Question

A point charge $q_1 = 9.1\mu C$ is held fixed at origin. A second point charge $q_2 = -0.42\mu C$ and a mass $3.2\times10^{-4}$ kg is placed on the x-axis, 0.96 m from the origin. The second point charge is released at rest. What is its speed when it is 0.24 m from the origin?

Answer 1

25.92 m/s

Answer 2

The problem involves the motion of a charged particle in an electrostatic field, which is a conservative field. Therefore, the principle of conservation of mechanical energy can be applied.
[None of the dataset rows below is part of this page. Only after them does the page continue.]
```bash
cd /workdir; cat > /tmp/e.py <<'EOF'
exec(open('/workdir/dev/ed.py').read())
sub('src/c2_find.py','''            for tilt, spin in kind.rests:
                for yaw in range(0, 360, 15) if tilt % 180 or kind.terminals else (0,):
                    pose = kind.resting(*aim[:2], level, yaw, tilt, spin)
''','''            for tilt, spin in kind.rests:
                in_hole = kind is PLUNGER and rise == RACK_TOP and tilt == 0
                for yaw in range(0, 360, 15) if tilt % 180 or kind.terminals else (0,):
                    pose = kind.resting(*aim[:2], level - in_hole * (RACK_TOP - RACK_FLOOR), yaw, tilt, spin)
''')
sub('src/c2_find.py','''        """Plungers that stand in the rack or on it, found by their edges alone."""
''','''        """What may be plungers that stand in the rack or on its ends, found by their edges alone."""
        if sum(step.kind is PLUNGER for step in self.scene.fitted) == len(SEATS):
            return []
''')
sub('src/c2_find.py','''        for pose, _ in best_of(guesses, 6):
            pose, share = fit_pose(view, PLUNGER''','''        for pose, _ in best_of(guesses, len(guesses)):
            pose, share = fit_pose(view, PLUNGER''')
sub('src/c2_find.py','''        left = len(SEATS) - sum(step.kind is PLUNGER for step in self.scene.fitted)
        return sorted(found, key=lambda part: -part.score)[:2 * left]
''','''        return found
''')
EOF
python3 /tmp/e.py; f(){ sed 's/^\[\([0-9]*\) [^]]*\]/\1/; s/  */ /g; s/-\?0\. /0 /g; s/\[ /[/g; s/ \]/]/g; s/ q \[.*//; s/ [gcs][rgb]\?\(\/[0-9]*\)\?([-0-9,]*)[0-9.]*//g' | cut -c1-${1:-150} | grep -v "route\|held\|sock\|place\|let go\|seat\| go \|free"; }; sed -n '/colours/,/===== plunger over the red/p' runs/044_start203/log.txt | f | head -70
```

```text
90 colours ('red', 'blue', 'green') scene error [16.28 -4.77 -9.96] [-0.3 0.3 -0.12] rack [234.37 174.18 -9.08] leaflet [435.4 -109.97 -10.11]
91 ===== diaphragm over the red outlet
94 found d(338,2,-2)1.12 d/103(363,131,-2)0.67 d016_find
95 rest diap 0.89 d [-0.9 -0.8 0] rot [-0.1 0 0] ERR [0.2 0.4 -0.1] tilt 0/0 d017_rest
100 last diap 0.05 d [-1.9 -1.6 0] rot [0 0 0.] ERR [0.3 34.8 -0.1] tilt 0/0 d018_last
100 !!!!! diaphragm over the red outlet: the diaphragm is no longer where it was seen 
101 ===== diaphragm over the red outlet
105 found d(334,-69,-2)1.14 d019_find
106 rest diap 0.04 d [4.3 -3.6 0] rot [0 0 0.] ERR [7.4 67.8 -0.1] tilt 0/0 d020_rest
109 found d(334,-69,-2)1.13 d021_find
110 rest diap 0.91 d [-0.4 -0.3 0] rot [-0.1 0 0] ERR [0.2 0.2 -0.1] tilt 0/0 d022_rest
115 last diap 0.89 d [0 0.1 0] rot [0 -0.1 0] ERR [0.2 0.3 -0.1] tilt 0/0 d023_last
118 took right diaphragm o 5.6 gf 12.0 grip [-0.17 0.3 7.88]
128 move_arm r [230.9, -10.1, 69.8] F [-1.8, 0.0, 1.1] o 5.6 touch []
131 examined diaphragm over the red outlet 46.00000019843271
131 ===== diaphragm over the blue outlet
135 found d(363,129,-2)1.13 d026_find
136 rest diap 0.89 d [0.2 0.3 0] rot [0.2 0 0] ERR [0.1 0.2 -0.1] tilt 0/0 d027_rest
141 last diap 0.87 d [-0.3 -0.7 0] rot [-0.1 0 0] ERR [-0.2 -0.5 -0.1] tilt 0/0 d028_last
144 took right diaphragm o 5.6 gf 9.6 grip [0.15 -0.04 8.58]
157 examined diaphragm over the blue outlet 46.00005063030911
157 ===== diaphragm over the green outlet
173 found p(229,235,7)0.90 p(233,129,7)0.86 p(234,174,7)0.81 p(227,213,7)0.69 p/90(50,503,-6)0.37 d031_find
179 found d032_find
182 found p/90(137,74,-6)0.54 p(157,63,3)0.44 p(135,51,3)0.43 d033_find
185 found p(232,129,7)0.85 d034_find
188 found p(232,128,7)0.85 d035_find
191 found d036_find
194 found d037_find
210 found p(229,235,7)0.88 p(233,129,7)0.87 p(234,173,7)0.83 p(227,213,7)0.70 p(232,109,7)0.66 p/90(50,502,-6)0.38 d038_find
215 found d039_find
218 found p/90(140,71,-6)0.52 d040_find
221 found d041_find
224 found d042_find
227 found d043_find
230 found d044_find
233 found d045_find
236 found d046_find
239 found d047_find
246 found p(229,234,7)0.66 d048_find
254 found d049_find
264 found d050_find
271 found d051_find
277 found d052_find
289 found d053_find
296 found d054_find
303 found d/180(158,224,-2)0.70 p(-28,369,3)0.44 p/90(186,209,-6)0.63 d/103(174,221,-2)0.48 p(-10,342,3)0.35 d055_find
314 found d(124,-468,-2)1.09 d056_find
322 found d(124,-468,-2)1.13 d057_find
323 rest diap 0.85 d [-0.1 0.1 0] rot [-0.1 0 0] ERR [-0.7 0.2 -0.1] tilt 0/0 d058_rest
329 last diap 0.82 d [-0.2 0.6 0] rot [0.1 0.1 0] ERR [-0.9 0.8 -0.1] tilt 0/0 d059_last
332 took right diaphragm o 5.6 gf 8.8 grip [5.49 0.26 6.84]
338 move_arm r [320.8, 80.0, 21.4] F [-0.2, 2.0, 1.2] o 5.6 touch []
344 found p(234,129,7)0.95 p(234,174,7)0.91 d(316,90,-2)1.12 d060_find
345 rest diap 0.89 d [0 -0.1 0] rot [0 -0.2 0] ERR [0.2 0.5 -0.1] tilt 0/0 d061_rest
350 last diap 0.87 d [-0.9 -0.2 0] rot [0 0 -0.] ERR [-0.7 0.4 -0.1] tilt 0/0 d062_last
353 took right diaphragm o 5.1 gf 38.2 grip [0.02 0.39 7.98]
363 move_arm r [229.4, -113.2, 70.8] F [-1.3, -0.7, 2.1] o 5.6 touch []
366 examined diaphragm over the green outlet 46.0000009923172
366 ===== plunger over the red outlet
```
The total mechanical energy (kinetic energy + potential energy) of the system remains constant.

1. Identify Initial and Final States:

• Initial State (at $r_i = 0.96$ m):

  • The second charge is released from rest, so its initial speed $v_i = 0$.
  • Initial Kinetic Energy: $K_i = \frac{1}{2} m v_i^2 = 0$
  • Initial Potential Energy: $U_i = \frac{k q_1 q_2}{r_i}$

• Final State (at $r_f = 0.24$ m):

  • Let the final speed be $v_f$.
  • Final Kinetic Energy: $K_f = \frac{1}{2} m v_f^2$
  • Final Potential Energy: $U_f = \frac{k q_1 q_2}{r_f}$

2. Apply Conservation of Mechanical Energy:

The principle of conservation of mechanical energy states that $K_i + U_i = K_f + U_f$. Substituting the expressions for kinetic and potential energies: $0 + \frac{k q_1 q_2}{r_i} = \frac{1}{2} m v_f^2 + \frac{k q_1 q_2}{r_f}$

3. Rearrange and Solve for $v_f$:

$\frac{1}{2} m v_f^2 = \frac{k q_1 q_2}{r_i} - \frac{k q_1 q_2}{r_f}$ $\frac{1}{2} m v_f^2 = k q_1 q_2 \left( \frac{1}{r_i} - \frac{1}{r_f} \right)$ $v_f^2 = \frac{2 k q_1 q_2}{m} \left( \frac{1}{r_i} - \frac{1}{r_f} \right)$

4. Substitute Given Values:

• $q_1 = 9.1\mu C = 9.1 \times 10^{-6}$ C
• $q_2 = -0.42\mu C = -0.42 \times 10^{-6}$ C
• $m = 3.2 \times 10^{-4}$ kg
• $r_i = 0.96$ m
• $r_f = 0.24$ m
• Coulomb's constant $k = 9 \times 10^9 \, \text{N m}^2/\text{C}^2$

First, calculate the term $\left( \frac{1}{r_i} - \frac{1}{r_f} \right)$: $\left( \frac{1}{0.96} - \frac{1}{0.24} \right) = \left( \frac{1}{0.96} - \frac{4}{0.96} \right) = \frac{1 - 4}{0.96} = \frac{-3}{0.96}$ $= \frac{-300}{96} = -\frac{25}{8}$

Now, substitute all values into the equation for $v_f^2$: $v_f^2 = \frac{2 \times (9 \times 10^9) \times (9.1 \times 10^{-6}) \times (-0.42 \times 10^{-6})}{3.2 \times 10^{-4}} \times \left(-\frac{25}{8}\right)$

Notice that $q_1 q_2$ is negative, and the term $\left(\frac{1}{r_i} - \frac{1}{r_f}\right)$ is also negative. The product of two negatives will be positive, as expected for $v_f^2$.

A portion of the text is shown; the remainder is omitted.